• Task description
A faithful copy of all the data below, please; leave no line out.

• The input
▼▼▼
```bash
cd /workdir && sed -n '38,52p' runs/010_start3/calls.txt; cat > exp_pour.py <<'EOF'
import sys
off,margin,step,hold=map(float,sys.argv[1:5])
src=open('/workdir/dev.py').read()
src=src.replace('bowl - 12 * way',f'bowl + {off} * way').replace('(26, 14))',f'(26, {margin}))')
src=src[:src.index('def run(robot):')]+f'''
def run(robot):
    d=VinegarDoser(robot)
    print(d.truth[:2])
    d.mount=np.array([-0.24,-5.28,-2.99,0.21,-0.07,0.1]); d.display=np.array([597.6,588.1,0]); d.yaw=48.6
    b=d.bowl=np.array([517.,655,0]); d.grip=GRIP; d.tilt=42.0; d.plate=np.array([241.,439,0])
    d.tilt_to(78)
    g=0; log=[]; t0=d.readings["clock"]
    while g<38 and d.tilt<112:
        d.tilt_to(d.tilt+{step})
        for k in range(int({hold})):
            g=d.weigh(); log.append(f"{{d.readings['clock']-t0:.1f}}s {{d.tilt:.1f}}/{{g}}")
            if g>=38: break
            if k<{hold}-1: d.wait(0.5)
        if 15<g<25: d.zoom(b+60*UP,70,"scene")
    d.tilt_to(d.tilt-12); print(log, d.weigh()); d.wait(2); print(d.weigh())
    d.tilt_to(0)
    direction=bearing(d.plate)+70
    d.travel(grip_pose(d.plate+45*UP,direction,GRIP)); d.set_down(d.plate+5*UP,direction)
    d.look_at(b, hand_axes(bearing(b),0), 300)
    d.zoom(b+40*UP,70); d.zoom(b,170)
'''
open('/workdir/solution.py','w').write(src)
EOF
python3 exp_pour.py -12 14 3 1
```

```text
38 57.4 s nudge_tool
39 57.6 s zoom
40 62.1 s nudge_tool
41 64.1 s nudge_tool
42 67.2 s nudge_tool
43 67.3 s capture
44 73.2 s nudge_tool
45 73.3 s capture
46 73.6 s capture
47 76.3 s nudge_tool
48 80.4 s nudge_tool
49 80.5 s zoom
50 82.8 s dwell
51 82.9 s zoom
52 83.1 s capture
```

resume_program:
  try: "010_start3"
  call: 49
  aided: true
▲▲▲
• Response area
```bash
cd /workdir && sed -n '38,52p' runs/010_start3/calls.txt; cat > exp_pour.py <<'EOF'
import sys
off,margin,step,hold=map(float,sys.argv[1:5])
src=open('/workdir/dev.py').read()
src=src.replace('bowl - 12 * way',f'bowl + {off} * way').replace('(26, 14))',f'(26, {margin}))')
src=src[:src.index('def run(robot):')]+f'''
def run(robot):
    d=VinegarDoser(robot)
    print(d.truth[:2])
    d.mount=np.array([-0.24,-5.28,-2.99,0.21,-0.07,0.1]); d.display=np.array([597.6,588.1,0]); d.yaw=48.6
    b=d.bowl=np.array([517.,655,0]); d.grip=GRIP; d.tilt=42.0; d.plate=np.array([241.,439,0])
    d.tilt_to(78)
    g=0; log=[]; t0=d.readings["clock"]
    while g<38 and d.tilt<112:
        d.tilt_to(d.tilt+{step})
        for k in range(int({hold})):
            g=d.weigh(); log.append(f"{{d.readings['clock']-t0:.1f}}s {{d.tilt:.1f}}/{{g}}")
            if g>=38: break
            if k<{hold}-1: d.wait(0.5)
        if 15<g<25: d.zoom(b+60*UP,70,"scene")
    d.tilt_to(d.tilt-12); print(log, d.weigh()); d.wait(2); print(d.weigh())
    d.tilt_to(0)
    direction=bearing(d.plate)+70
    d.travel(grip_pose(d.plate+45*UP,direction,GRIP)); d.set_down(d.plate+5*UP,direction)
    d.look_at(b, hand_axes(bearing(b),0), 300)
    d.zoom(b+40*UP,70); d.zoom(b,170)
'''
open('/workdir/solution.py','w').write(src)
EOF
python3 exp_pour.py -12 14 3 1
```

```text
38 57.4 s nudge_tool
39 57.6 s zoom
40 62.1 s nudge_tool
41 64.1 s nudge_tool
42 67.2 s nudge_tool
43 67.3 s capture
44 73.2 s nudge_tool
45 73.3 s capture
46 73.6 s capture
47 76.3 s nudge_tool
48 80.4 s nudge_tool
49 80.5 s zoom
50 82.8 s dwell
51 82.9 s zoom
52 83.1 s capture
```

resume_program:
  try: "010_start3"
  call: 49
  aided: true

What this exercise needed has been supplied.